Tuesday, July 10, 2012

Really?

People keep asking me if I’m really okay. I’m pretty sure what they’re implying is that although they know I’m trying to trust God with all of this. That still it must be hard. And they would be right. It is still hard.

At the same time, I sometimes wonder if this leukemia diagnosis may not be as hard for me as it might be for someone else. At first, I thought this because I have a daughter with Down Syndrome. I’ve heard scary medical stuff before.  I knew from day one that Libby’s little body would be more vulnerable.  I am certainly no stranger to doctors’ offices and appointments.  Doctors make up a solid ten percent of the contacts in my phone. I schedule multiple therapy appointments every week.

I’m sure all of the above factors in. However, I think it has more to do with the fact that I’ve been broken before. I have been blindsided by the unexpected. I have had my dreams seemingly dashed. I have felt devastation.  I have felt anger. I have felt confusion. I have felt helplessness.  It’s not totally new to me. More importantly, I know what can come from brokenness.
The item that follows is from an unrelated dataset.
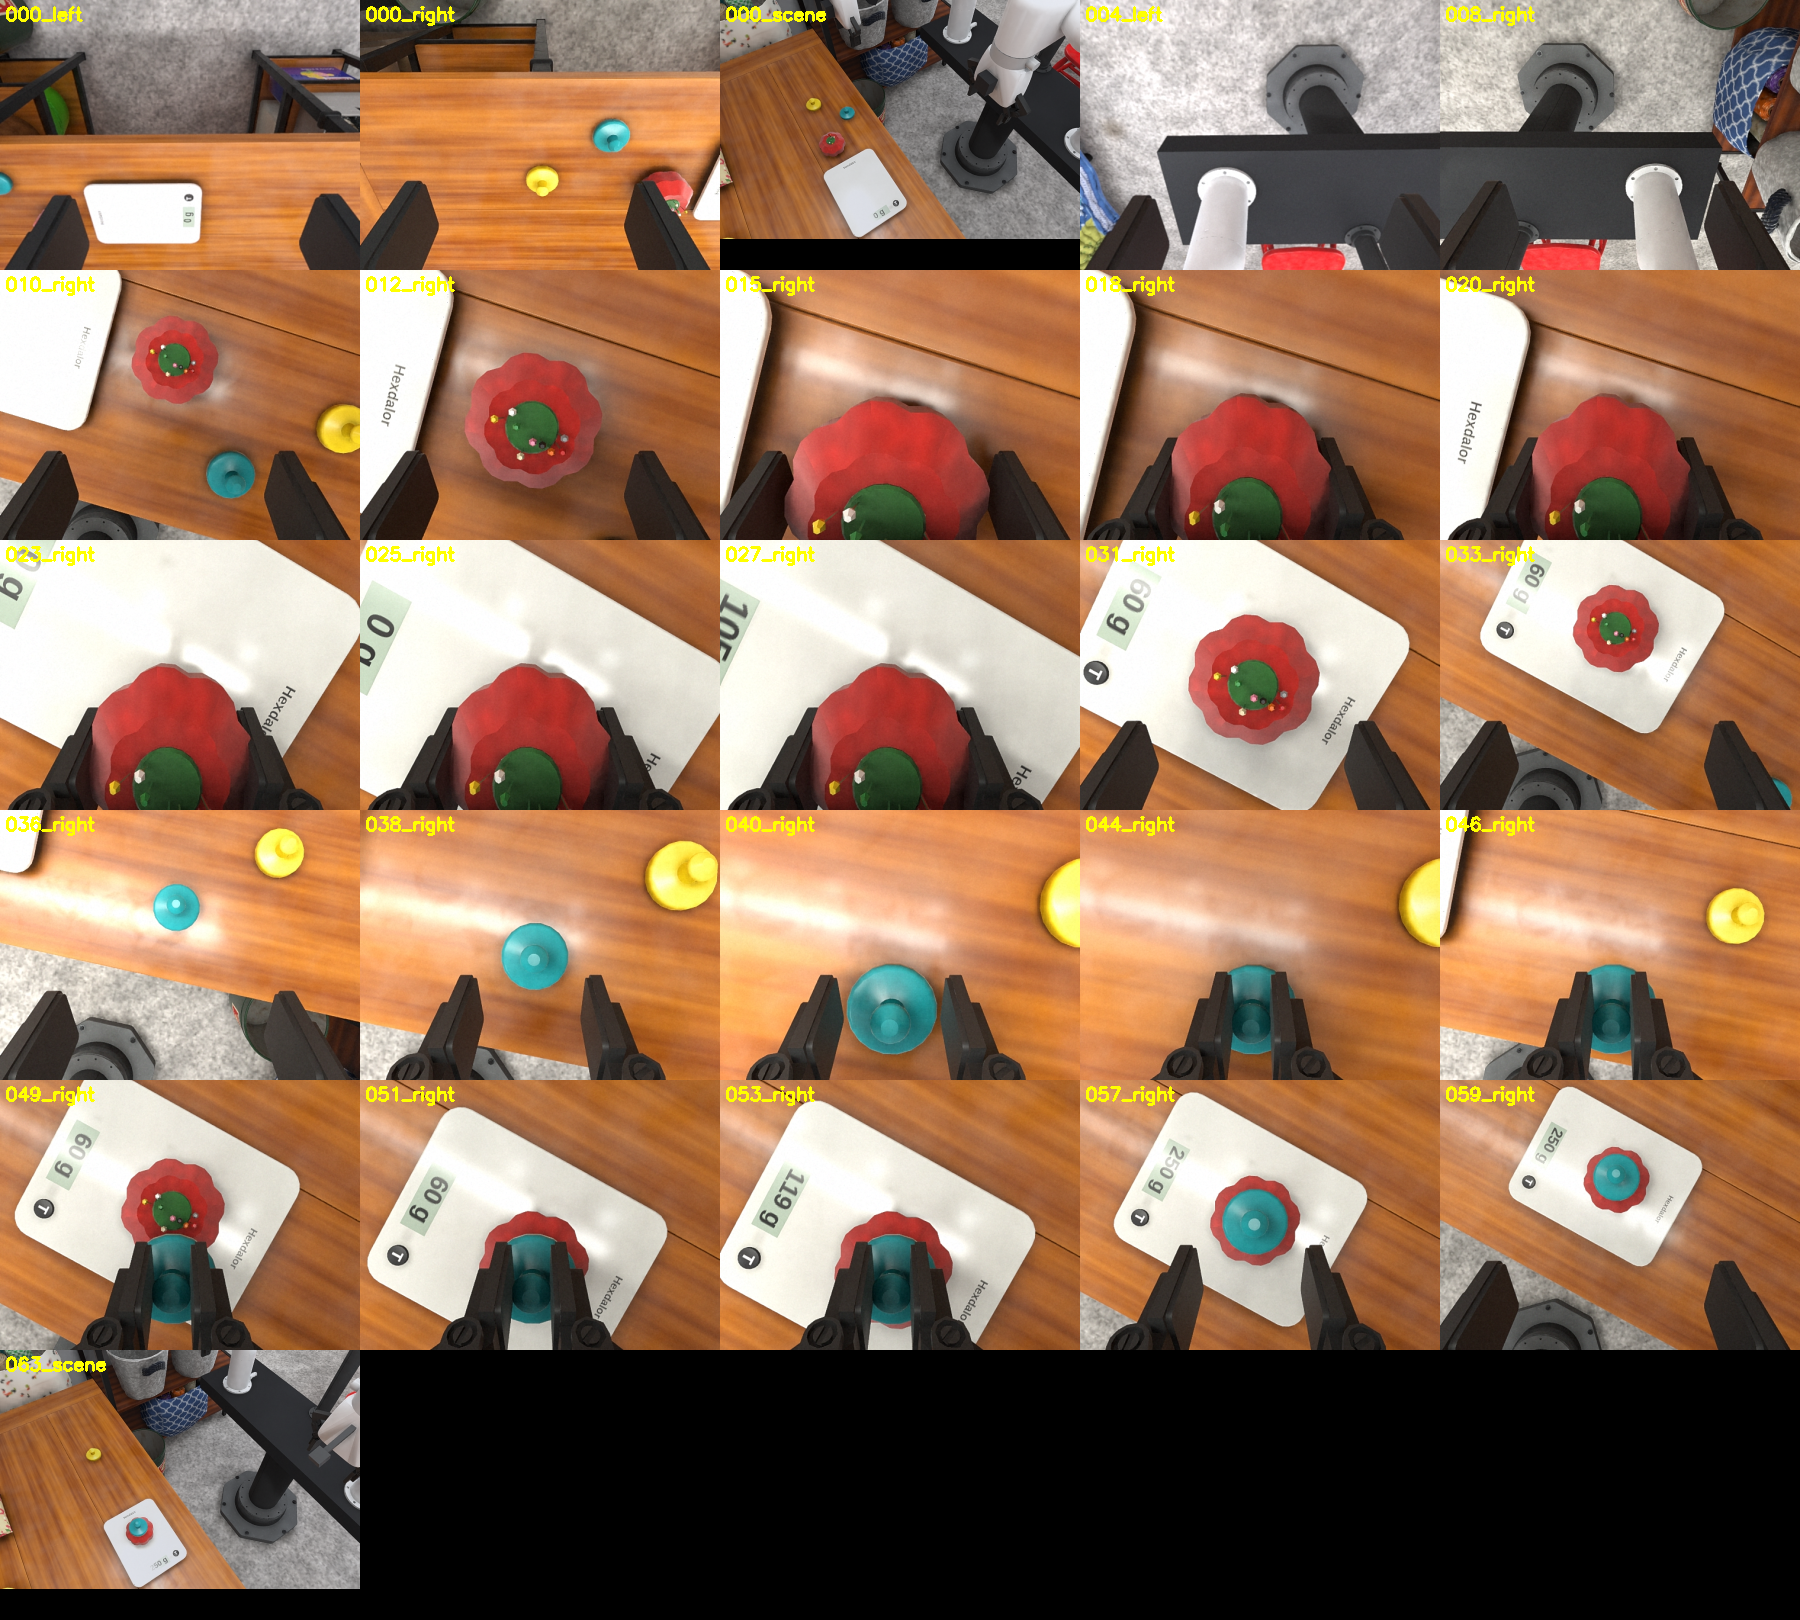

God and I have been down this road before. And it was hard. And I let Him hear about it. A lot. And for a time I didn’t even pray. I just complained. A lot. But somehow, in my brokenness, I felt God’s presence like I never had before. In my pain, this world faded and His world came into focus. And I hungered for Him. A hunger that would dull as things became “better”. But enough of it stayed. And I wanted more. Much more. Tentatively, I found myself praying a prayer I was admittedly terrified to pray.

God, I want to know you. Desire you, above all else.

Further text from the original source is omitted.